Equalizers don't exist in Rel. I suppose that there are equalisers in the category of relations Rel.
It contradicts to https://ncatlab.org/nlab/show/Rel :
"... order-relation $'\leq' \; \subseteq \{0,1\} \times \{0,1\}$ can’t be split. It follows that it can’t have (co)equalisers."
I agree that leq is not split.
But empty relation between every two objects always exists!
So (especially when one or both of relations $f$ and $g$ are not functions) then every set(which is object in Rel) is an equaliser.
Empty set is always apex of one of the cones.
 "Empty relation" $ = \emptyset \subset \emptyset = A \times \emptyset =$ "set of relations between $A$ and empty set"
But, of course, not all sets are isomorphic. So my statement cannot be true. Where is my mistake?  

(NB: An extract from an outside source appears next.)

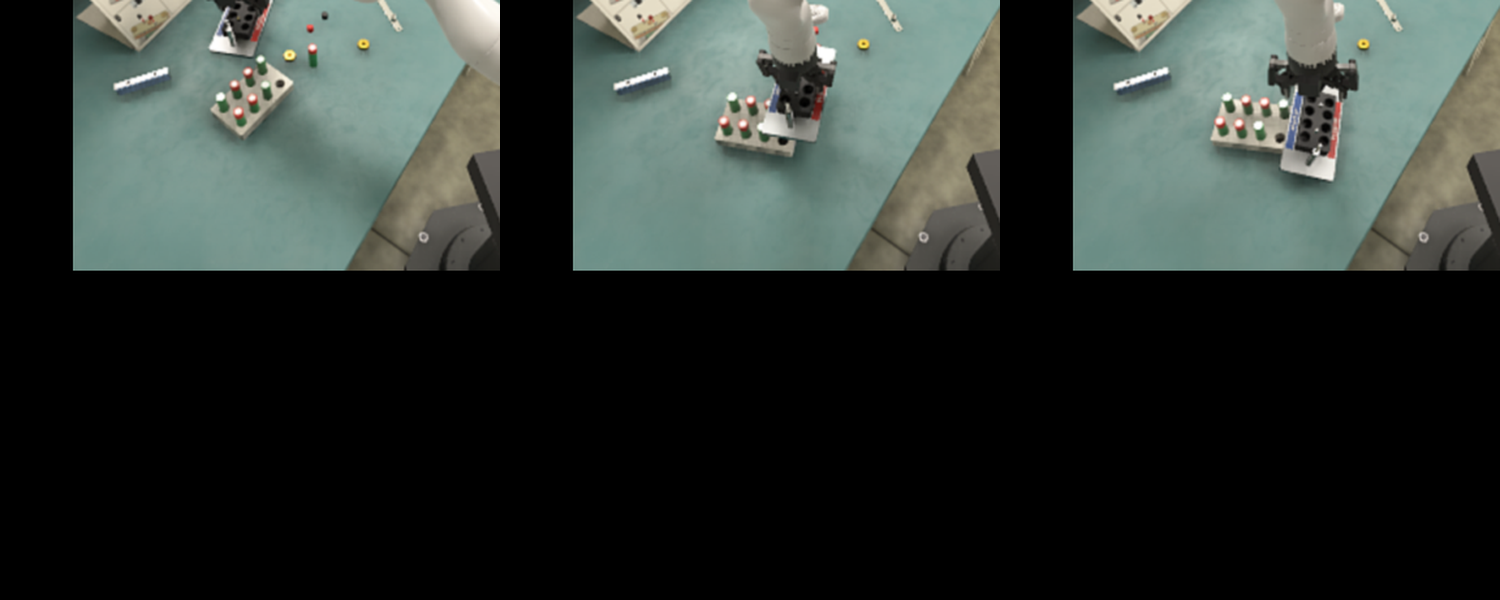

I used definition from wikipedia:
"The equaliser consists of an object $E$ and a morphism $eq : E → X$ satisfying $f\circ eq=g\circ eq$, and such that, given any object $O$ and morphism $m : O → X$, if $f\circ m=g\circ m$, then there exists a unique morphism $u : O → E$ such that $eq\circ u=m$."
 A: You're misreading; by saying "A category $\mathcal{C}$ doesn't have [(co)limits of a given type]", what one means is that there exists a diagram of the given type that fails to have a (co)limit.
That is, such a statement is the negation of the assertion that every diagram of the given type has a (co)limit.
For many types of diagrams, you are always guaranteed that a nonempty category has some instances of the diagram that have (co)imits; e.g. the constant diagram (all objects the same, all morphisms identities) often works.

From your comments, I think you're claiming that, in Rel, the empty set is an equalizer of the two morphisms $\leq$ and $1_{\{0,1\}}$.
Letting $e$ be the empty relation $\{\} \to \{0,1\}$, it is indeed true that $\leq \circ e = 1_{0,1} \circ e$. But that does not imply that $e$ is the equalizer!
To wit, $\leq \circ \leq = 1_{0,1} \circ \leq$, so if $e$ was the equalizer, there would exist a unique morphism $p : \{0,1\} \to \{ \}$ such that $\leq = e \circ p$.
However, the only morphism $p : \{0,1\} \to \{\}$ is the empty relation, and $e \circ p$ is not the relation $\leq$.